Quand on meurt, on revient à la dernière vague lancée et avant de repartir au combat, on peut améliorer son stuff en achetant, grâce au nombre de monstres tués, de nouvelles munitions, des buffs ou de nouveaux projectiles et armes blanches. On peut aussi consulter le bestiaire, lire les entrées de journal des moins chanceux que nous et organiser sa playlist (oui car, si on meurt en musique, c’est plus sympa de pouvoir la choisir). Une fois prêt, on repart à l’assaut en cliquant simplement sur sa meilleure amie, une belle mitrailleuse. On a d’autres amis à notre disposition :  batte de baseball, tronçonneuse, couteaux, cocktails molotov et tout un tas de grenades. À l’instar de ces dernières, on a aussi un large choix de balles, de la pénétrante à l’explosive en passant par l’incendiaire ou à matière noire (oui, c’est le futur). Il y a de quoi faire et s’amuser !

Let Them Come

Le petit marché du hub

Un combo meter permet de nous féliciter de cette boucherie en offrant des bonus une fois la jauge atteinte : récupération de vie, frénésie, les ennemis explosent quand ils meurent, doubler les dégâts, doubler les points gagnés, etc.

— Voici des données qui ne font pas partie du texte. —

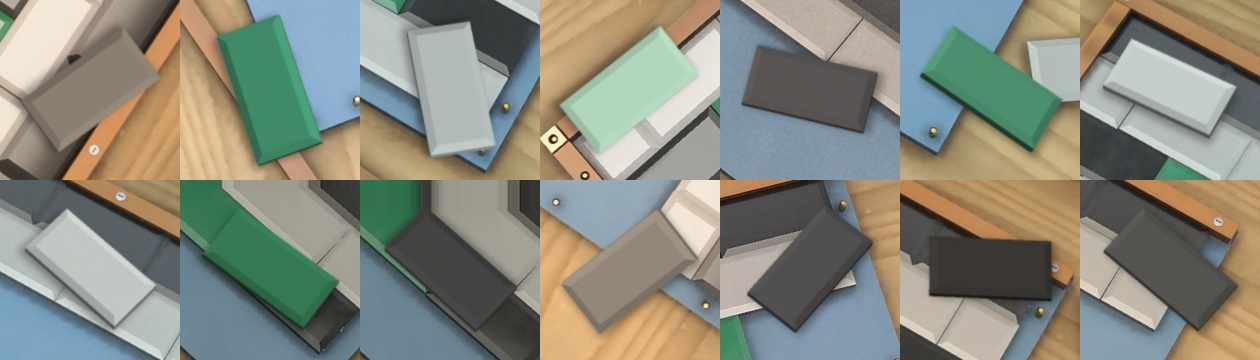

Le bestiaire, se dévoilant petit à petit, est assez varié avec chaque monstre possédant ses caractéristiques propres, donc ses approches de combats différentes.

Let Them Come

Un accueil chaleureux

Il n’y a pas grand chose de plus à dire pour le mode campagne. Le concept est porté par le titre, il n’y a qu’à lancer la partie et laisser la violence venir à nous. Ça ne maintient pas en haleine pendant des heures, c’est certain, mais une petite partie de temps en temps lui confère un petit côté défouloir très appréciable.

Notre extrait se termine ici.